Prof. Dr. Valentin Gushchin, V. G. Kondakov

Abstract

The problem of a vortex pair motion under a free surface is considered. It is known (Barker S.J. & Crow S.?., 1977) that the vortices fly apart with respect to each other in the horizontal direction. The domain of computation will be on the half-plane with the symmetry condition on one of the vertical boundaries. Previously was received (Gushchin V.A. & Konshin V.N, 1992), that for the correct mathematical modeling of an unsteady thick layer of homogeneous incompressible liquid flow through an obstacle, it is necessary to solve a complete system of Navier-Stokes equations. The authors suggested a second-order CABARET scheme in a Lagrangian grid with nodes fixed in the horizontal direction.

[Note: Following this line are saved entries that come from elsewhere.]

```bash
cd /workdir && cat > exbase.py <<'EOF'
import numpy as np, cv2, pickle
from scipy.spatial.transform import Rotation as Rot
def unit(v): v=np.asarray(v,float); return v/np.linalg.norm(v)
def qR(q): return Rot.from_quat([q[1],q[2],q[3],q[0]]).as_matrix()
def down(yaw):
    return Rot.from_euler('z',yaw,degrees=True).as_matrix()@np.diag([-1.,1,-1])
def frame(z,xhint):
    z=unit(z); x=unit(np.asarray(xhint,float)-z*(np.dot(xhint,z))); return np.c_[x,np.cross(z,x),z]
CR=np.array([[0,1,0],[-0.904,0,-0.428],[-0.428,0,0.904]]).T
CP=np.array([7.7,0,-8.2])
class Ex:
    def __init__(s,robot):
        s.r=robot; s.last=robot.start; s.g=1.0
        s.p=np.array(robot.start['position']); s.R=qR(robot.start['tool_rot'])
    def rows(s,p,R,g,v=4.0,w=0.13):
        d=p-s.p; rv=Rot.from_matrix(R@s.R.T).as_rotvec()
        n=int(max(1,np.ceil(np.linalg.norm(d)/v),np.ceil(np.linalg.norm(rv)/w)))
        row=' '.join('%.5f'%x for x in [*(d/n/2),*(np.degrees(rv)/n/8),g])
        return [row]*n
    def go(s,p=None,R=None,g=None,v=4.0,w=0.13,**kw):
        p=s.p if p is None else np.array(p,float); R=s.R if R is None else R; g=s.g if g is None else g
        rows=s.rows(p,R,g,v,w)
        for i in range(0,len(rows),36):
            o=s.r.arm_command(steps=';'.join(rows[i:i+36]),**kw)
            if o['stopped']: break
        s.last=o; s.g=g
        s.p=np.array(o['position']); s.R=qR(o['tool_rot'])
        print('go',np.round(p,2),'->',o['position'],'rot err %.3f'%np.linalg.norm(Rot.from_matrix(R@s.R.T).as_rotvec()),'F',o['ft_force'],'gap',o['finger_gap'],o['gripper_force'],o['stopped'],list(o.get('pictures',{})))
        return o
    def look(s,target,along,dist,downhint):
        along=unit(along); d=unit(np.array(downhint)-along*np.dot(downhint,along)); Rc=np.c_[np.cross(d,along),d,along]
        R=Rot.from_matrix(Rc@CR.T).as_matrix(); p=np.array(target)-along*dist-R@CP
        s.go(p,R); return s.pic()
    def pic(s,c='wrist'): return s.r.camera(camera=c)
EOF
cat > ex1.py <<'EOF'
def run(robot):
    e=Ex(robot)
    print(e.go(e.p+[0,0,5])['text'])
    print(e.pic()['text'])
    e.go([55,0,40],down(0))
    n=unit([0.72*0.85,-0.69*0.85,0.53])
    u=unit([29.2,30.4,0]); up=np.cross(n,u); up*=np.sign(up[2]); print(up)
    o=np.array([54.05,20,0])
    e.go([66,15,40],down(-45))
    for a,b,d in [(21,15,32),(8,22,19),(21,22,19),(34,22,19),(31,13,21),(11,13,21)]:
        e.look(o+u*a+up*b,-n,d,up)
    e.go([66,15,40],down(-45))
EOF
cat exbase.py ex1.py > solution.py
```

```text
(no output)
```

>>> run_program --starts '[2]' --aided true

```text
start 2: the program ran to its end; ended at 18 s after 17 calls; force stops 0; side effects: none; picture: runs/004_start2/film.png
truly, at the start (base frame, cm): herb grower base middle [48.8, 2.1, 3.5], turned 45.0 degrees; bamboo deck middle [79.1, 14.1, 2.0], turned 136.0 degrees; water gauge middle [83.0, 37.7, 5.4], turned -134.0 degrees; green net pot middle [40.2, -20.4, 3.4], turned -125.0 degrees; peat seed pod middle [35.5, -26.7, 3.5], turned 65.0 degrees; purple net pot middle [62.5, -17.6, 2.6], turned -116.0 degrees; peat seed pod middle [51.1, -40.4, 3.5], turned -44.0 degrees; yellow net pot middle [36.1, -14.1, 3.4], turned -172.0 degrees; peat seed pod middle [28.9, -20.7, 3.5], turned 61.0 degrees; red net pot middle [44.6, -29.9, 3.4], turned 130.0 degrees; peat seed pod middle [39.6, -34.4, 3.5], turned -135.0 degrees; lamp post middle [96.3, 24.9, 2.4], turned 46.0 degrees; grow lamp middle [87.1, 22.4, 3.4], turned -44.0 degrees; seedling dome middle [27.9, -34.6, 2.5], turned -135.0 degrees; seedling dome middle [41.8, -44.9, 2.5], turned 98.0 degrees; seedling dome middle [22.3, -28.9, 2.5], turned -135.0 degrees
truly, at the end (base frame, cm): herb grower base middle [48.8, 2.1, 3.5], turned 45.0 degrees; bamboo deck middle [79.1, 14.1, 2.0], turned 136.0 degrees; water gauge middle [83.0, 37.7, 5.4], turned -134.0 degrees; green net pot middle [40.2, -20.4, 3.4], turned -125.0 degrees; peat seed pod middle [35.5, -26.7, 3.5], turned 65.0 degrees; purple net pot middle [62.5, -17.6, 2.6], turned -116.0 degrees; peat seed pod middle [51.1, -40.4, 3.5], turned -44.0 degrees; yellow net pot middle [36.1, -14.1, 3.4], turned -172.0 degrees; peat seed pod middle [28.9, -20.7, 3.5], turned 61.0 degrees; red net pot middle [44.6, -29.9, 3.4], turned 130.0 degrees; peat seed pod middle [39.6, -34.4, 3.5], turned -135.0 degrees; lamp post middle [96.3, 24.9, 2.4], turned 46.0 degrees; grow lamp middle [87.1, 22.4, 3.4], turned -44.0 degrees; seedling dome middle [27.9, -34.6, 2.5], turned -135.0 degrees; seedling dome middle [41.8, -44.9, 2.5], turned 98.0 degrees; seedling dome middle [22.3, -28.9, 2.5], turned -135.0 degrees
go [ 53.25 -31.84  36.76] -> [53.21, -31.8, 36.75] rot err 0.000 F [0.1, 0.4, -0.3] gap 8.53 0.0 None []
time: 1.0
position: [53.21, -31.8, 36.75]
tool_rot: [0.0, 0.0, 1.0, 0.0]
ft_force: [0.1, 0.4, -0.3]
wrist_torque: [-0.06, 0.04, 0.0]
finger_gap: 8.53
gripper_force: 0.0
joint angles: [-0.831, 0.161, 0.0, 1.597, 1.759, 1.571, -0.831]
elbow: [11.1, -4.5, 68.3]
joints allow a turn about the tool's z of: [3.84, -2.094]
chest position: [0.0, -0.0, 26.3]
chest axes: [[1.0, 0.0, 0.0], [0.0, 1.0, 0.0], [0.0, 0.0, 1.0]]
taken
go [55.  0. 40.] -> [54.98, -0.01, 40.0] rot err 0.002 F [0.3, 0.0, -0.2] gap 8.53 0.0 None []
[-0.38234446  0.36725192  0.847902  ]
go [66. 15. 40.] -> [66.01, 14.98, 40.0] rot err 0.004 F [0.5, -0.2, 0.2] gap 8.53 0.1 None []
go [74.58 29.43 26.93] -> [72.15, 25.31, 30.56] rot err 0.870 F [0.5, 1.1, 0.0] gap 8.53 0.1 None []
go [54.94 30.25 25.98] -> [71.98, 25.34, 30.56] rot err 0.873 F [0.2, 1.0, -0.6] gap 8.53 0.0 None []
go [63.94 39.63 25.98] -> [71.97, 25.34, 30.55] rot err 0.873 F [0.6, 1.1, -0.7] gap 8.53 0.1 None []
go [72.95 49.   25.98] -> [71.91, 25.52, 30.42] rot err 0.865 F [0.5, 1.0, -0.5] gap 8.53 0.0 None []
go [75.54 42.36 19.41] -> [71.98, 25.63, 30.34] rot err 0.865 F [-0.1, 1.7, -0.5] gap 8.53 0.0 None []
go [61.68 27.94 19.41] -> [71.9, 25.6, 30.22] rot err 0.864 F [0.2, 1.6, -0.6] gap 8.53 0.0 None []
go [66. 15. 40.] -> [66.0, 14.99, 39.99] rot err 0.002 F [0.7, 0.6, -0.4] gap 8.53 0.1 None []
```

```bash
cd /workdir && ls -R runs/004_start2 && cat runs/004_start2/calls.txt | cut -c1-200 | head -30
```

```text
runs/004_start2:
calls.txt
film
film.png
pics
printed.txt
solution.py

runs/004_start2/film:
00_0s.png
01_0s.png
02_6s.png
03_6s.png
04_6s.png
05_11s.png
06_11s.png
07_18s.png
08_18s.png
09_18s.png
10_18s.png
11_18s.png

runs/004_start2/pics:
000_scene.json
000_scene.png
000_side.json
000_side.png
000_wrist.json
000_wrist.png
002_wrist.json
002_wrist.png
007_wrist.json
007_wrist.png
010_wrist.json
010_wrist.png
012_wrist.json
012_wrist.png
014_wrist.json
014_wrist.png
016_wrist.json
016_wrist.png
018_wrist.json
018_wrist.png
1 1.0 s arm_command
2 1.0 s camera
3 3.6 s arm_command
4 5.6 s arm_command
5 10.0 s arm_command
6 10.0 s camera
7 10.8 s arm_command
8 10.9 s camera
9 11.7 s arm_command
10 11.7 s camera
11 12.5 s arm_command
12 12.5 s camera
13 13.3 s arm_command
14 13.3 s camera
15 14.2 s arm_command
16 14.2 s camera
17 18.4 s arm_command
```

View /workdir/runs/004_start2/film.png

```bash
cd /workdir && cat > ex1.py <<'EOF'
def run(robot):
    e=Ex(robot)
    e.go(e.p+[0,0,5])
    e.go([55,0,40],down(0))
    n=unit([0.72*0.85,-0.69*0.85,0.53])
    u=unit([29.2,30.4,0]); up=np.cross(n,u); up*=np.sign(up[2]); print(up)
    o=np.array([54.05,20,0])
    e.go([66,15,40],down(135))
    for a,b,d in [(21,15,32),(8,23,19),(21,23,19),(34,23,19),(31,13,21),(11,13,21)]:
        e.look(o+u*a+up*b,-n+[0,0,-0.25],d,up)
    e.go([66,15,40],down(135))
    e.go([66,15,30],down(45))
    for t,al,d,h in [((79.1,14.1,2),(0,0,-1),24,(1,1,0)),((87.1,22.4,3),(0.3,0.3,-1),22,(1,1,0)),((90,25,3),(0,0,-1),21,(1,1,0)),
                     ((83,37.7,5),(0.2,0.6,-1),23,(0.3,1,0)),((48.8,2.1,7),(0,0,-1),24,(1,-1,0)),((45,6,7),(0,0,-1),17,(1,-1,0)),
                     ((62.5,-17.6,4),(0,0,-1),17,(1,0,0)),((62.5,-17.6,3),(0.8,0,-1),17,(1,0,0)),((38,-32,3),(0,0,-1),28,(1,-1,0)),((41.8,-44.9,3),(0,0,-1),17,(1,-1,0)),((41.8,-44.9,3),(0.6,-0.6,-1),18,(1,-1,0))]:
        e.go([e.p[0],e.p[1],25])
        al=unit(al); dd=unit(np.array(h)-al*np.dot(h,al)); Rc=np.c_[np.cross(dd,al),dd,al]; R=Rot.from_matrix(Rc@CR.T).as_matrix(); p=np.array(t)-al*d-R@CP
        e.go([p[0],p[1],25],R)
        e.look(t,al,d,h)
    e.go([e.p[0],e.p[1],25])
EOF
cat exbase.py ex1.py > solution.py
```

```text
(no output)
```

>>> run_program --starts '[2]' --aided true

A transition is made to new curvilinear coordinates, such that the nodes are uniformly distributed in the vertical direction. According to the methodology ([15] Goloviznin V.M. et al., 2013) of the CABARET scheme for the new system of equations in the divergent form, a conservative difference scheme is proposed. Also, along with conservative variables, we derive the characteristic form of the equations for local Riemann invariants. Splitting by physical factors for the motion equations is used. The aim of the paper is to construct a new difference scheme for the problems of motion of an incompressible fluid. Nonlinear nonstationary phenomena are significant in a wide range of flow parameters in the presence of a free surface.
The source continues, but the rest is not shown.